Tuesday, November 20, 2007

The Prime Directive

We have a stray-ish gentleman caller. He saunters into the backyard and asks for food which we dutifully proffer: We call him Black –And-White Kitty. He is handsome, vocal, uncollared. He seems increasingly hungry with each visit, and likes to roll around in front of the back door. Our cats are very indignant that we dare to acknowledge the existence of Black-And-White-Kitty, much less give him cans of food – last night when I fed him Twiggy seethed, ran around the room, and then glared at me, and it wasn’t until this morning that she stumbled on the bed to rub her face against mine.

Last Saturday was sunny – we had fed Black-And-White-Kitty and I was puttering around, when Trey exclaimed:

“Black-And-White-Kitty has a mouse!”

I ran to look – and yes, Black-And-White-Kitty HAD trapped and was "playing with" a mouse, a very tiny one employing that mouse maneuver of freezing, then making a (futile) break for it, only to feel another terrifying paw-clap on his little mouse back.

What was I supposed to do? Part of me was rooting for Black-And-White-Kitty: He HAD trapped his mouse, after all. But he had just eaten a can of Fancy Feast – he didn’t need to eat Mr. Mouse. But what if Mr. Mouse was hurt too badly to rescue? Then what? I asked Trey, he didn’t know what to tell me. Finally, I decided, fuck it, I’m going outside. Trey yelled “DON’T TOUCH THE MOUSE WITH YOUR HANDS.”

I got in between Black-And-White-Kitty and the mouse, who was hunched in a ball less than an inch and a half long. I scooped him up with two curved and dry leaves and held him in my palm. His tiny ears were translucent, his fur was mussed from being in Black-And-White-Kitty’s mouth. He quivered like a hummingbird’s heart. What was I going to do now? He had gone from being tortured by Black-And-White-Kitty to the palm of a giant who didn’t speak Mouse and could offer no reasurance. I realized that there was no place I could set him down to relax without Black-And-White-Kitty seeing me and returning to finish the job. Where could I put Mr. Mouse so he could recover in peace?

I returned to the kitchen.

“Trey, can you bring me that takeout container? And put some toilet paper in it?” He did, and I set Mr. Mouse and his leaves in the little plastic box. We marveled over his smallness and his shell ears and such a long tail for such a small mouse! He just shivered some more.

“I didn’t know what to do,” I said. “I didn’t want to leave him outside to get eaten again – so maybe he can just rest and get better and we can take him outside in the front? Can you bring me the top of the box before he – FUCK!!!”

Mr. Mouse sprang to life! and leapt out of the box in my hands and ran for freedom! Or rather, ran UNDER OUR REFRIDGERATOR!

“Oh, FUCK! Oh, NO! I’m sorry, Mr. Mouse!”

Black-And-White-Kitty was looking into the kitchen.

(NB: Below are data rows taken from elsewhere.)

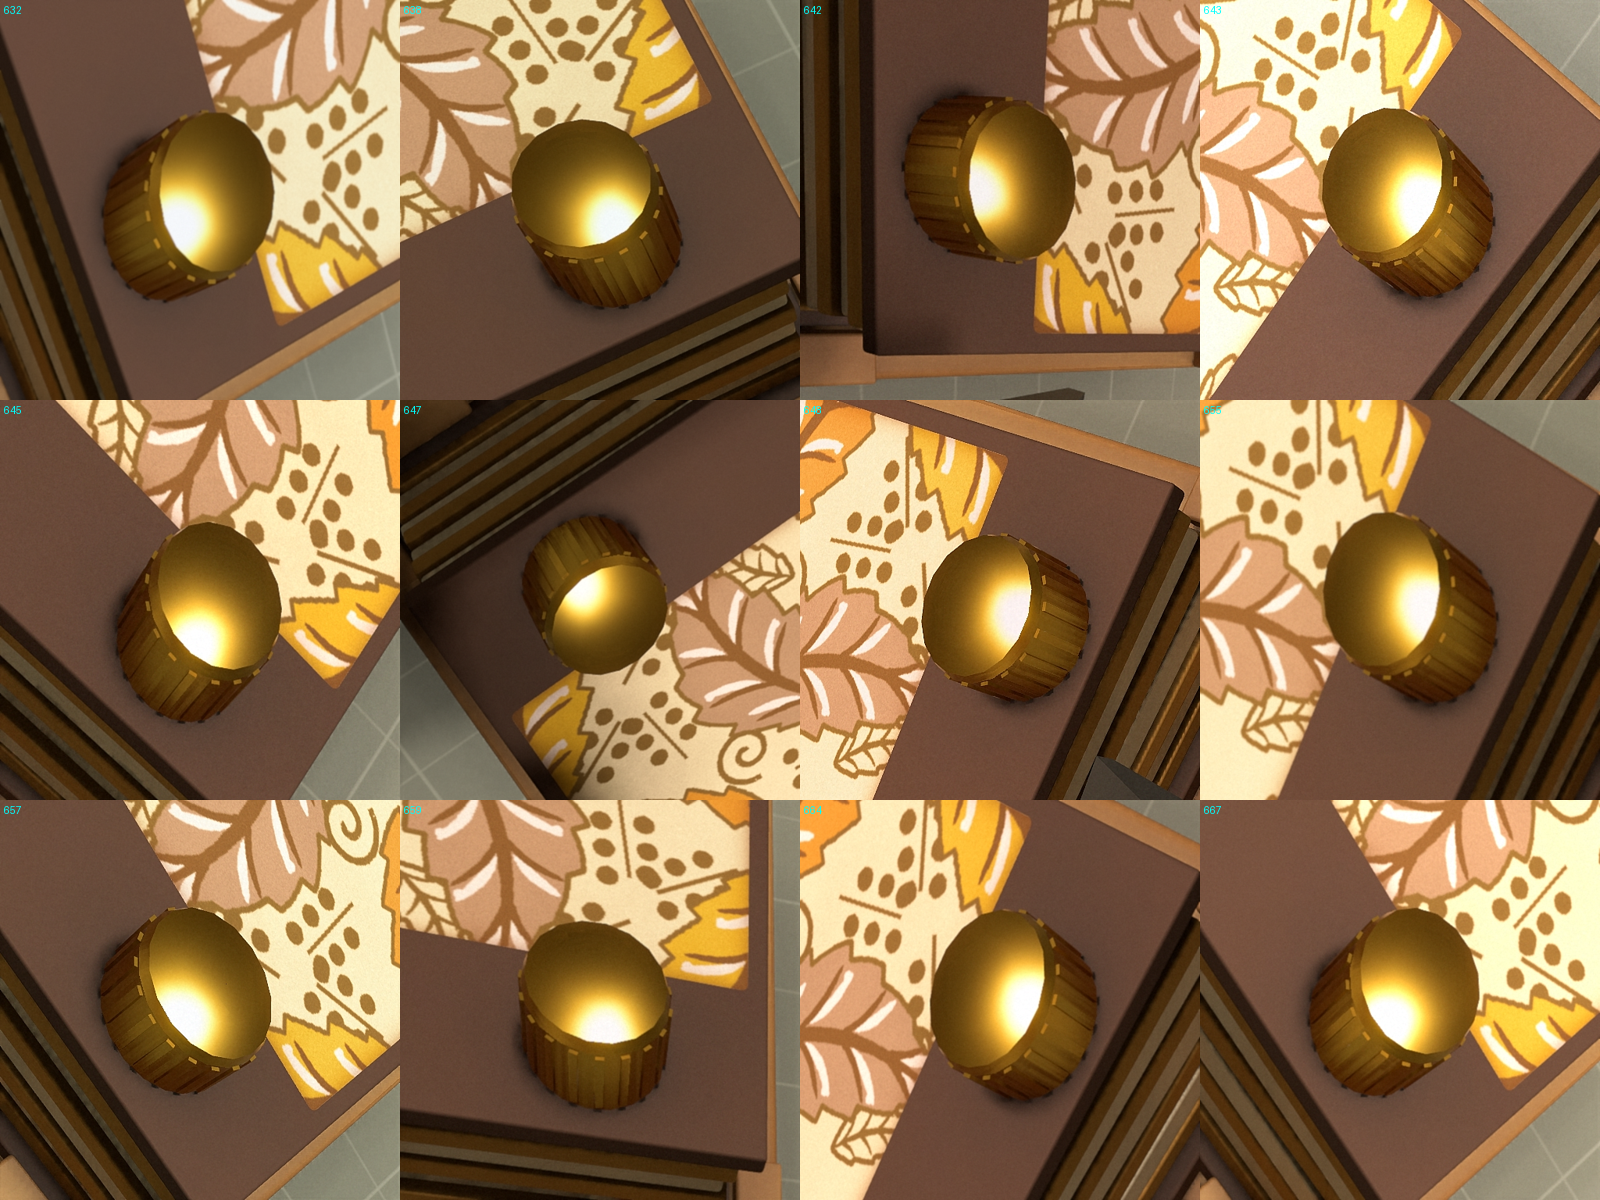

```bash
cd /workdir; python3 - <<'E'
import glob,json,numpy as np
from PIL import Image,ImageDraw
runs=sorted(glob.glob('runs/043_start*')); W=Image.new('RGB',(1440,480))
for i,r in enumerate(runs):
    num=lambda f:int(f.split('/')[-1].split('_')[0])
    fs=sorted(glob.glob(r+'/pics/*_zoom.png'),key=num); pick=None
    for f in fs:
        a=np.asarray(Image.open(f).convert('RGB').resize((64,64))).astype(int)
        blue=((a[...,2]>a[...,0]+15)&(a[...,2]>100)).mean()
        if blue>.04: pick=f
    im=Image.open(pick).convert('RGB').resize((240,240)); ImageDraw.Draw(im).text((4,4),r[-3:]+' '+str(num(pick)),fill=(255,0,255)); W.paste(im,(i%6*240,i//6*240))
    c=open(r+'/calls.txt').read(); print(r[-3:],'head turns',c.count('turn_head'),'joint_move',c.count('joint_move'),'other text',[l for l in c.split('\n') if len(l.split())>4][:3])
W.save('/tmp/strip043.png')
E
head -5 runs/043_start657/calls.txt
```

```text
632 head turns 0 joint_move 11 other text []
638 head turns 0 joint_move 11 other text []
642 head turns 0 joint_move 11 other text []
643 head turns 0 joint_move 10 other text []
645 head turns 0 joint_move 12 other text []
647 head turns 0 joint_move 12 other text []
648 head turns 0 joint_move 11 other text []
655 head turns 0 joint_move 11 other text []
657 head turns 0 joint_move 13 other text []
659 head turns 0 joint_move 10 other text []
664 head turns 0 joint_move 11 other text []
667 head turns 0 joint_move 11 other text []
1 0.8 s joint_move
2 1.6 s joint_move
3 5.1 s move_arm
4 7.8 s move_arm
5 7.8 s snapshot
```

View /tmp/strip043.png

Poor Mr. Mouse was now under the fridge, the fridge Twiggy stares at daily as if it were the television set from Poltergeist. I had made a terrible mistake. Unless Mr. Mouse could find his way out through the house, perhaps through the same route the occasional giant cockroach uses to enter our kitchen, I had consigned him to death by starvation or housecat. He was already probably hurt – now he would very well waste away in the darkness, like a mouse version of Adrian Brody in The Pianist.

Every day that week when we’d see Twiggy looking at the fridge, we’d ask her brightly if she had seen Mr. Mouse, and hoping he had gotten away.

The following Sunday I got up and staggered to the bathroom -- someone had left a hairball in the living room. A hairball with a very long tail.

Mr. Mouse lay on his side, at once rigid and deflated, his little feet clutching at nothing. I gathered his body up with a paper towel and laid him in the dying garden.